Tendency #7 – Kantian Fairness Tendency
This one took me back to my college days. While I majored in economics, I was pretty darned close to a double-major with philosophy as well, so the reference to Kant’s categorical imperative caught my eye immediately. I’m not going to get into the weeds on this one as I spent an entire semester on it and I’m still not sure we ever actually reached any conclusions. But you can learn more about Kant with a quick Google search; he’s interesting to say the least. The basic idea as pertains to Munger is that we have and follow certain rules that, when followed by everyone, result in a pretty fair shake for all involved. They key is that everyone needs to follow along; hence the dilemma.
Do unto others as you would have done unto you. Sound familiar? It should. It’s the Golden Rule and it relates to this fairness tendency. A perfect example (I think at least) is one used in the book with traffic. Think about a big traffic jam where one of two lanes going in the same direction is shut down so that the two must merge into one.

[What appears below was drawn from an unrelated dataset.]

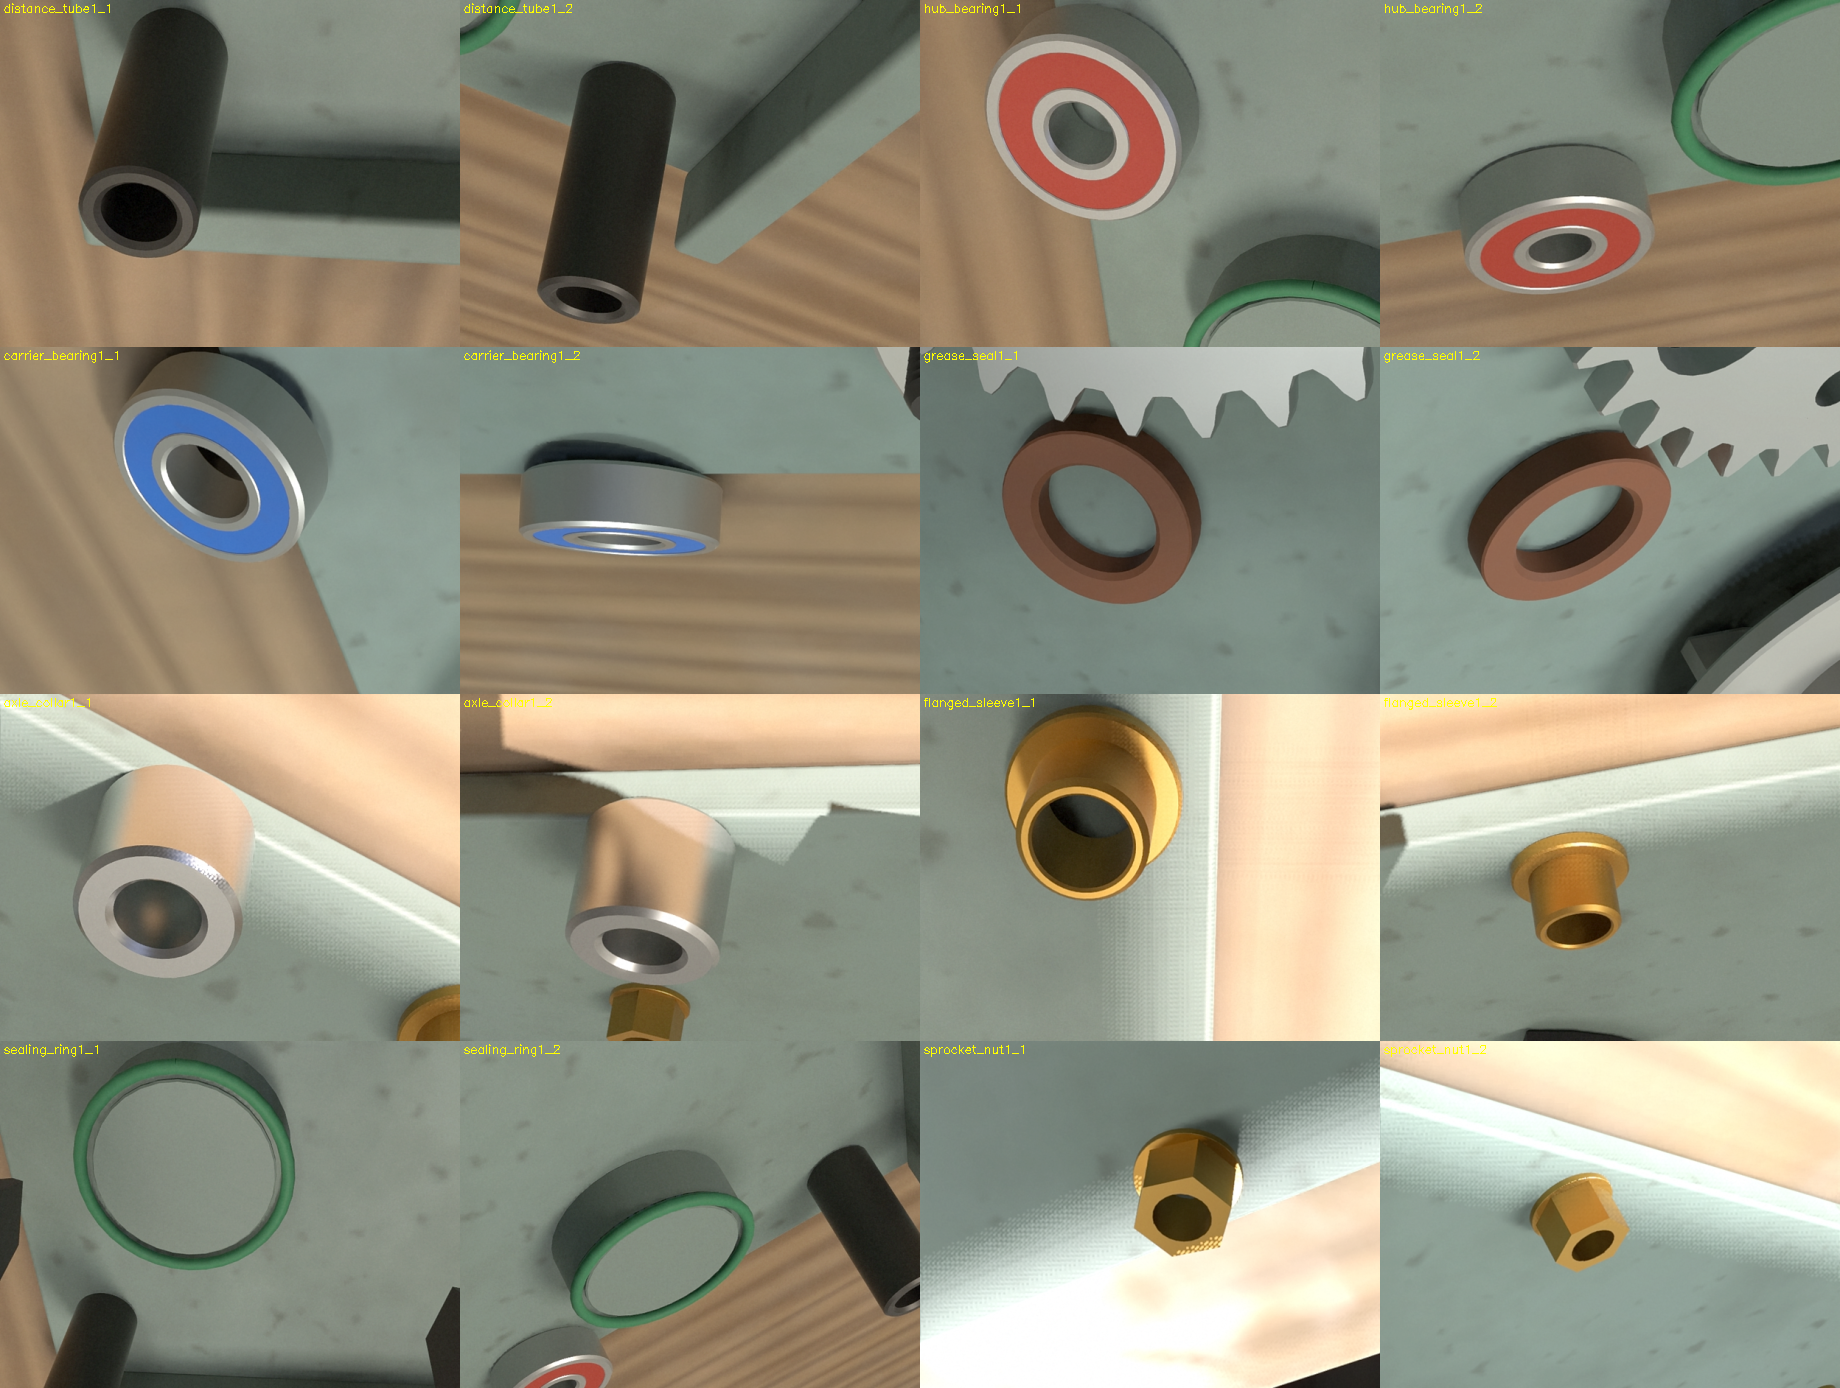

Basic fairness dictates that we alternate letting people in. So I let someone merge into my lane in front of me, then the person behind me does the same thing, and so on. It makes perfect sense and when followed, it makes the best of a given situation. But as we also know, it doesn’t always work that way and not everyone plays along.
Say we have a company that has historically paid a nice little dividend to its shareholders as a way to return value. As time goes on, if the company continues to grow and perform well, shareholders may rightly expect that their dividend should grow too. But what if it doesn’t? What if something changes? What if the company decides to do something else with that cash, like buy back shares? On the surface that might seem OK. They are reducing the number of shares outstanding and creating value that way. Or are they? What if they are buying back shares simply to offset the dilution from options gained via compensation packages? That doesn’t seem so fair does it? Or does it? I mean we know that most executives receive options in some capacity as compensation so this happens all the time.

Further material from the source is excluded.